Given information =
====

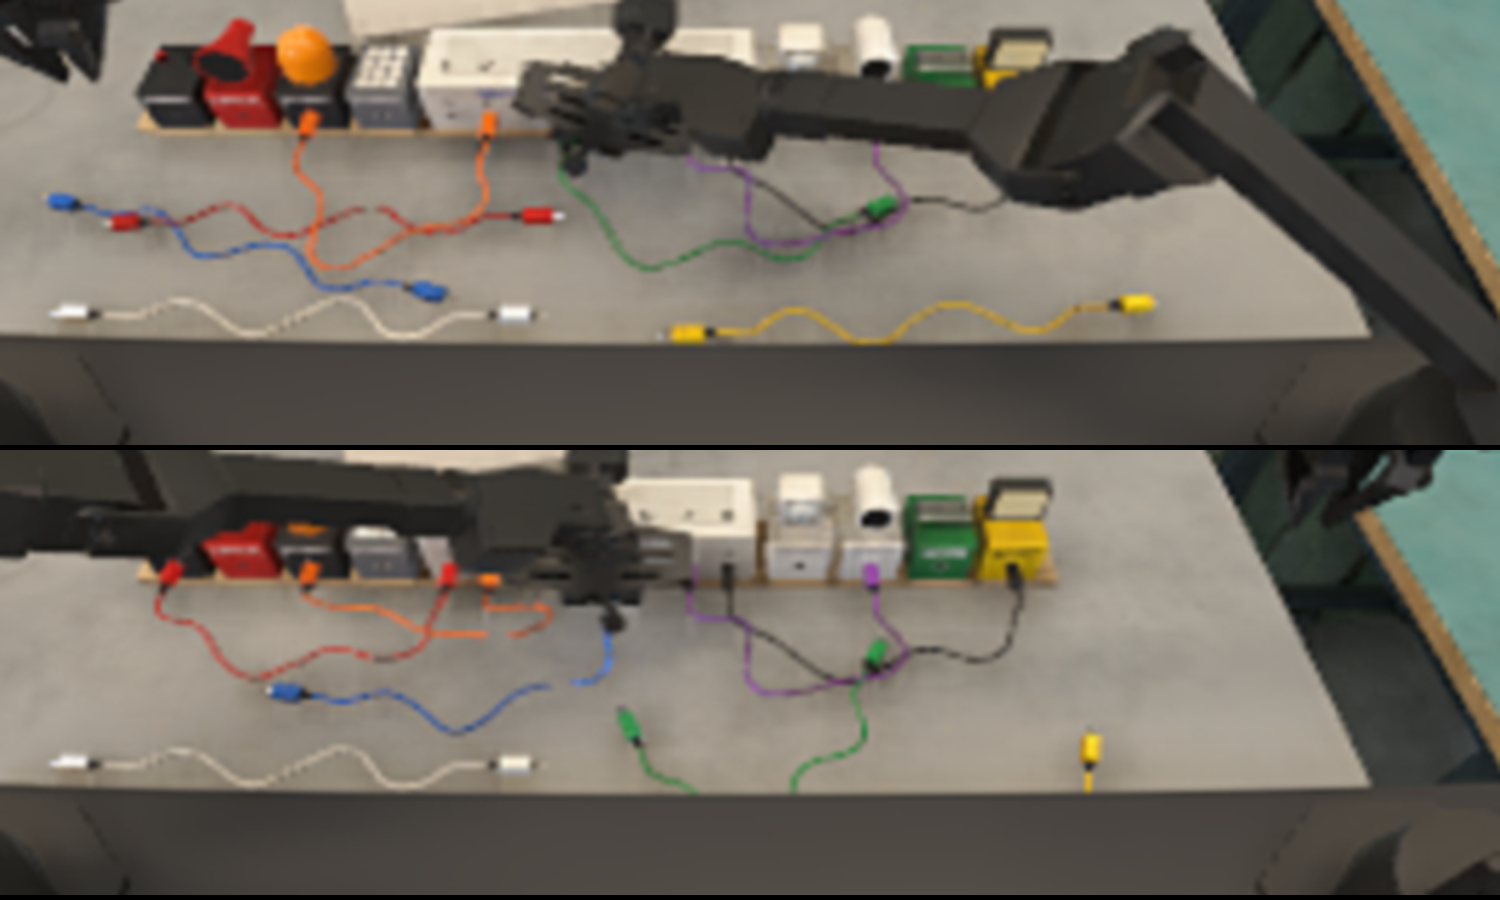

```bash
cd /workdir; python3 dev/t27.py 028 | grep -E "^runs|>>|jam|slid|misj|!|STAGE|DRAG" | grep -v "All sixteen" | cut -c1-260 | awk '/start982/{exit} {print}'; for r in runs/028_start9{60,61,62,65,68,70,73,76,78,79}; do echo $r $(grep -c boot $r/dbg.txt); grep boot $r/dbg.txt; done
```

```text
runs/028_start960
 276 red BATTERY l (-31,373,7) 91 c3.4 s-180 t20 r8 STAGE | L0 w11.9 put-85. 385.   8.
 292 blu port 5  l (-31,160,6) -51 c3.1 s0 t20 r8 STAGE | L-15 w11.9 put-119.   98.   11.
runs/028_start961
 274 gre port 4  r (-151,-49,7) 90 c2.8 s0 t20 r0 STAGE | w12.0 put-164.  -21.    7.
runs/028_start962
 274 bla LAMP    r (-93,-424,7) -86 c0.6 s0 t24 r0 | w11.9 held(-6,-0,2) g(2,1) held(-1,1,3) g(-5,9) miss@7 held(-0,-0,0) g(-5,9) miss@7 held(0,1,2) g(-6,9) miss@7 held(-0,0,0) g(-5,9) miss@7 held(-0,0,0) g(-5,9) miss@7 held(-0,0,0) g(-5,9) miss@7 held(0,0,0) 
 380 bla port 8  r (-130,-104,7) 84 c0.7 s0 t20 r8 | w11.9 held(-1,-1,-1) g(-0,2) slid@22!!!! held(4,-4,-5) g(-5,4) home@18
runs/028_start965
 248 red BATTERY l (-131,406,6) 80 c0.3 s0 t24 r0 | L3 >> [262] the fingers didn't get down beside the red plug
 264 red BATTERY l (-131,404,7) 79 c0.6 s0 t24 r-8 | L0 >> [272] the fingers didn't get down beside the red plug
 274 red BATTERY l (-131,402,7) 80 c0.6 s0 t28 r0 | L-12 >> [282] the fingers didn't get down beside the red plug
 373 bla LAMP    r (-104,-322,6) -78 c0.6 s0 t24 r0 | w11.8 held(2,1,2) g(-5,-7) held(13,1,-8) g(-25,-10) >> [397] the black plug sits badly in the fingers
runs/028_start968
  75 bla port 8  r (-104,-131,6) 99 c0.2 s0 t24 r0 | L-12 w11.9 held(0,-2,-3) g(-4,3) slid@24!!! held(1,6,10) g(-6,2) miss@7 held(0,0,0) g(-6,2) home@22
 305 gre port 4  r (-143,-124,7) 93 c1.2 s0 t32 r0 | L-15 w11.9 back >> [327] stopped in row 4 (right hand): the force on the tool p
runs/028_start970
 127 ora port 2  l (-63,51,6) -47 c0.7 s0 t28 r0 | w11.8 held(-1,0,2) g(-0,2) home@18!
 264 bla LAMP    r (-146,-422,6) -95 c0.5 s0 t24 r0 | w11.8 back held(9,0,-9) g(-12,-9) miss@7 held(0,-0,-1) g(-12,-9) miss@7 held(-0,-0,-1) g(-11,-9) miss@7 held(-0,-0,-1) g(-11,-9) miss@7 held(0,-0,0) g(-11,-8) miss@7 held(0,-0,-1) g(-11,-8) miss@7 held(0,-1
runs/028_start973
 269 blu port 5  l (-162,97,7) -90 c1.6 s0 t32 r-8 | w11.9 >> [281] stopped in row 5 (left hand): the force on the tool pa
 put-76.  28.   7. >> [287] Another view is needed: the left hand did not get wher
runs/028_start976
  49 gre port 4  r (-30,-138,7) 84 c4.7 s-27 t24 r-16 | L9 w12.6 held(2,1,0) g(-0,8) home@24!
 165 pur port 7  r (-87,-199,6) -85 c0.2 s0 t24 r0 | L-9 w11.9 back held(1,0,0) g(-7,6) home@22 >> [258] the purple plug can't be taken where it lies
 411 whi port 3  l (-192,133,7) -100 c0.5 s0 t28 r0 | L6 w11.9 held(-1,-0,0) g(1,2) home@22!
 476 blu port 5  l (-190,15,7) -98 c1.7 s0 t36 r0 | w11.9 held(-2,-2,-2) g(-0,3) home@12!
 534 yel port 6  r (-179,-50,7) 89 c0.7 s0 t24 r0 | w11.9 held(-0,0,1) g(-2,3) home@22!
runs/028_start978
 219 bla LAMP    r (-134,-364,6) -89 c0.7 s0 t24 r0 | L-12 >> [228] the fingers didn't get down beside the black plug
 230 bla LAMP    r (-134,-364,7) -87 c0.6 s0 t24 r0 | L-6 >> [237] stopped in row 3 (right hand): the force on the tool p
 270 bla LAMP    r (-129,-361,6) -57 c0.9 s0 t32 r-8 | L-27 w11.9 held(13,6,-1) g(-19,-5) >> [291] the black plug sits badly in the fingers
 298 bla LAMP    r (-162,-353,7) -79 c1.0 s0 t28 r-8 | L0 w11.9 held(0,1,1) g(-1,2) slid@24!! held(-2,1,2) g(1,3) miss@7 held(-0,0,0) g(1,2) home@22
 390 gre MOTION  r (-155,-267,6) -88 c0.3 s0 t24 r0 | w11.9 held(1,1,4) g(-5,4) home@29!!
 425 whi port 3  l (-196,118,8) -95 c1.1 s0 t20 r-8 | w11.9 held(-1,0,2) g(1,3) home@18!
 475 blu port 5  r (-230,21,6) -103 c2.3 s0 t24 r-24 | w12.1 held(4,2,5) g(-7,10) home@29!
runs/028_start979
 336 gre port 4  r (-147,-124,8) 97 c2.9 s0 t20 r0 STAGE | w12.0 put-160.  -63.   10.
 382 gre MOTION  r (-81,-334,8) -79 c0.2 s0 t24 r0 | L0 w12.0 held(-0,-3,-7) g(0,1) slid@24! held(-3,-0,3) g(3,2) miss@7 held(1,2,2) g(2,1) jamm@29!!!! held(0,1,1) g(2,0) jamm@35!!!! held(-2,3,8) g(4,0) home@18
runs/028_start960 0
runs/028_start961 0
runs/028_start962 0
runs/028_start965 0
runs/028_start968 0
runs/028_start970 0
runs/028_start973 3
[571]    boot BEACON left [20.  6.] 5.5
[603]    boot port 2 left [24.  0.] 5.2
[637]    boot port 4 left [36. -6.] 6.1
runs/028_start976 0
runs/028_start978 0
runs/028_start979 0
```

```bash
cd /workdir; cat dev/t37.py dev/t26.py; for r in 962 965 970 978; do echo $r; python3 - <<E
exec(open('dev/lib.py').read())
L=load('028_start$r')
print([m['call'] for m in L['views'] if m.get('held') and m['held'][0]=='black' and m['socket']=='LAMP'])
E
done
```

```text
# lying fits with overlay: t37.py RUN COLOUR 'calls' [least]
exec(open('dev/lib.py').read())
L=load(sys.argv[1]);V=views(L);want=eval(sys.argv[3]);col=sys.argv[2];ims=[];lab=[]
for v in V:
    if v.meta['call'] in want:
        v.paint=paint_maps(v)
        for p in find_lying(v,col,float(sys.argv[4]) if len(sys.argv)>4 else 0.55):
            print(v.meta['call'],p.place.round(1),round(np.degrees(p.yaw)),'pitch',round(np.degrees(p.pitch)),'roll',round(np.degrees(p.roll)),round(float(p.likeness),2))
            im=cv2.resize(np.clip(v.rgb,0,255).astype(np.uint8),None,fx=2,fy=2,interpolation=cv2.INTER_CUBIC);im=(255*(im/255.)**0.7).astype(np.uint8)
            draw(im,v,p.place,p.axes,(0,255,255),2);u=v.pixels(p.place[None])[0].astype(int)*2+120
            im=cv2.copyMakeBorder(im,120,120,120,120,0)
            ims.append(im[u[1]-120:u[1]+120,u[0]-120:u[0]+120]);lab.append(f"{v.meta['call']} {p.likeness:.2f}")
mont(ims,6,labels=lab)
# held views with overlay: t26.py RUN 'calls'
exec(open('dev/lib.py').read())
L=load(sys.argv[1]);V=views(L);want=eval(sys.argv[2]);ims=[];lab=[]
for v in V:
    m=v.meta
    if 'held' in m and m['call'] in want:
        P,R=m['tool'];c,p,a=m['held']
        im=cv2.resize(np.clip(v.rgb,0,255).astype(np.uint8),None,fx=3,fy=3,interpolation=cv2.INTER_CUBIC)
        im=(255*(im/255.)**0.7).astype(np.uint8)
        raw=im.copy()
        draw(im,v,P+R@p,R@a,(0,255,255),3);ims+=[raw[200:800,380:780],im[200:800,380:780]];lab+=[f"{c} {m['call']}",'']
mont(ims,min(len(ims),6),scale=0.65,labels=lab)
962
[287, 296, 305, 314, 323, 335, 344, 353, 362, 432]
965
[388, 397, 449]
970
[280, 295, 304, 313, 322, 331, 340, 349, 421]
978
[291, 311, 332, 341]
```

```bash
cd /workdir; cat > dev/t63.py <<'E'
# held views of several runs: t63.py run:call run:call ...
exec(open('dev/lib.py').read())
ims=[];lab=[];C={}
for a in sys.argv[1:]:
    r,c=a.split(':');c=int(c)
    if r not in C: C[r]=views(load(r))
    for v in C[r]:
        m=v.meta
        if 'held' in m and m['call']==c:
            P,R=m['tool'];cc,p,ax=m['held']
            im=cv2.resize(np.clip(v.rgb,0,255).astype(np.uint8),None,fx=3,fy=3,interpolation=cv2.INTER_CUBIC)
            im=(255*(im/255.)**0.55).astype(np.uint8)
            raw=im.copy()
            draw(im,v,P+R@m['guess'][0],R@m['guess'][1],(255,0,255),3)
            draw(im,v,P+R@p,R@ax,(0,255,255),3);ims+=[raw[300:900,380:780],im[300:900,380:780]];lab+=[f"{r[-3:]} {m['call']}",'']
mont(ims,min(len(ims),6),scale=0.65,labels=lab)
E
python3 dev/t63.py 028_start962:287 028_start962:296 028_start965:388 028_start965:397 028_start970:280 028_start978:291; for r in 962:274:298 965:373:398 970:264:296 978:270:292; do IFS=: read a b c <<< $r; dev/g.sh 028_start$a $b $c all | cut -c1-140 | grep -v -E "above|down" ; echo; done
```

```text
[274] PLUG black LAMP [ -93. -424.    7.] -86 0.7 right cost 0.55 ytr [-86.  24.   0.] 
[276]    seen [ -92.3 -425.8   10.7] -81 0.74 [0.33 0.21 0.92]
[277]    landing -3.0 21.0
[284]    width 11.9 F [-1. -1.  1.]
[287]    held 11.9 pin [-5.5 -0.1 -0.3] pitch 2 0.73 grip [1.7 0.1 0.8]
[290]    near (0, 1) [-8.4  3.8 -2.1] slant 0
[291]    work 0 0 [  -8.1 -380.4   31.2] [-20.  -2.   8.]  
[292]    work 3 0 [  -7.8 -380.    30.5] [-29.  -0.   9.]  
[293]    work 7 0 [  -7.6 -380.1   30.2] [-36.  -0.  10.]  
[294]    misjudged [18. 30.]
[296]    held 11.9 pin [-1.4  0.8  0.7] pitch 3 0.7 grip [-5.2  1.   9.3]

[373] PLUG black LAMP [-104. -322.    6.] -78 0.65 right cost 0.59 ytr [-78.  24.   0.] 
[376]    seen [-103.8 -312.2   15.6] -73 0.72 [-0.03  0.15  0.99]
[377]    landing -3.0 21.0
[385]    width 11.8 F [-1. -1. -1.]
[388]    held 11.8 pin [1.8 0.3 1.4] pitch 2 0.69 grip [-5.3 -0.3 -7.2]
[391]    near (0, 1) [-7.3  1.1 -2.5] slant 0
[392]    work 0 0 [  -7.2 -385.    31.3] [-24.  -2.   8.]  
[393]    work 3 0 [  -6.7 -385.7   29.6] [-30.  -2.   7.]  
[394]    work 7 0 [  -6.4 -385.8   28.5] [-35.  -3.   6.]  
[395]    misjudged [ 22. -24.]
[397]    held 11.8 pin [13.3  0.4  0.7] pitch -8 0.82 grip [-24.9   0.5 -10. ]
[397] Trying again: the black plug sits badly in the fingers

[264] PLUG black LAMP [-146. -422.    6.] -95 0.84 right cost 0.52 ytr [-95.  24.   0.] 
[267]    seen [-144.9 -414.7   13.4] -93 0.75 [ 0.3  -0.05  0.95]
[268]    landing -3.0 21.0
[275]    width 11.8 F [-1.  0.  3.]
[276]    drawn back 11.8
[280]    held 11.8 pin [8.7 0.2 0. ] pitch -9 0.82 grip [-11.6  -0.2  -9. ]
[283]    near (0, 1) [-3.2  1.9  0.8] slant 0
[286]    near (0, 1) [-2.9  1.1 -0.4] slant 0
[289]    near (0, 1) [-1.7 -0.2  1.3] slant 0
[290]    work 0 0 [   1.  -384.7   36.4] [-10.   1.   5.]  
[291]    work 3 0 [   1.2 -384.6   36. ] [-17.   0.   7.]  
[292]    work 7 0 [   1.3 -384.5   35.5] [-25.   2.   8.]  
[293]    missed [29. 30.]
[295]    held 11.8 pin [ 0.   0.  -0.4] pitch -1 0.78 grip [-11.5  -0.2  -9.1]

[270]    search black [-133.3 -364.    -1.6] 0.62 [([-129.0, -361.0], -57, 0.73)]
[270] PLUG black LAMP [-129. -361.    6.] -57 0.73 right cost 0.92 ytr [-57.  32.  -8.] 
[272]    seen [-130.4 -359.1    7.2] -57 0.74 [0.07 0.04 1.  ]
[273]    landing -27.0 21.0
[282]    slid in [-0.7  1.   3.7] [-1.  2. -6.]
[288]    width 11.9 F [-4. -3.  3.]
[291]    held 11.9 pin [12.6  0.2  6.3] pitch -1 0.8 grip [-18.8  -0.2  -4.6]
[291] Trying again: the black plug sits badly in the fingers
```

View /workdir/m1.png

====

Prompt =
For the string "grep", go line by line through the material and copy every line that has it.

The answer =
cd /workdir; python3 dev/t27.py 028 | grep -E "^runs|>>|jam|slid|misj|!|STAGE|DRAG" | grep -v "All sixteen" | cut -c1-260 | awk '/start982/{exit} {print}'; for r in runs/028_start9{60,61,62,65,68,70,73,76,78,79}; do echo $r $(grep -c boot $r/dbg.txt); grep boot $r/dbg.txt; done
python3 dev/t63.py 028_start962:287 028_start962:296 028_start965:388 028_start965:397 028_start970:280 028_start978:291; for r in 962:274:298 965:373:398 970:264:296 978:270:292; do IFS=: read a b c <<< $r; dev/g.sh 028_start$a $b $c all | cut -c1-140 | grep -v -E "above|down" ; echo; done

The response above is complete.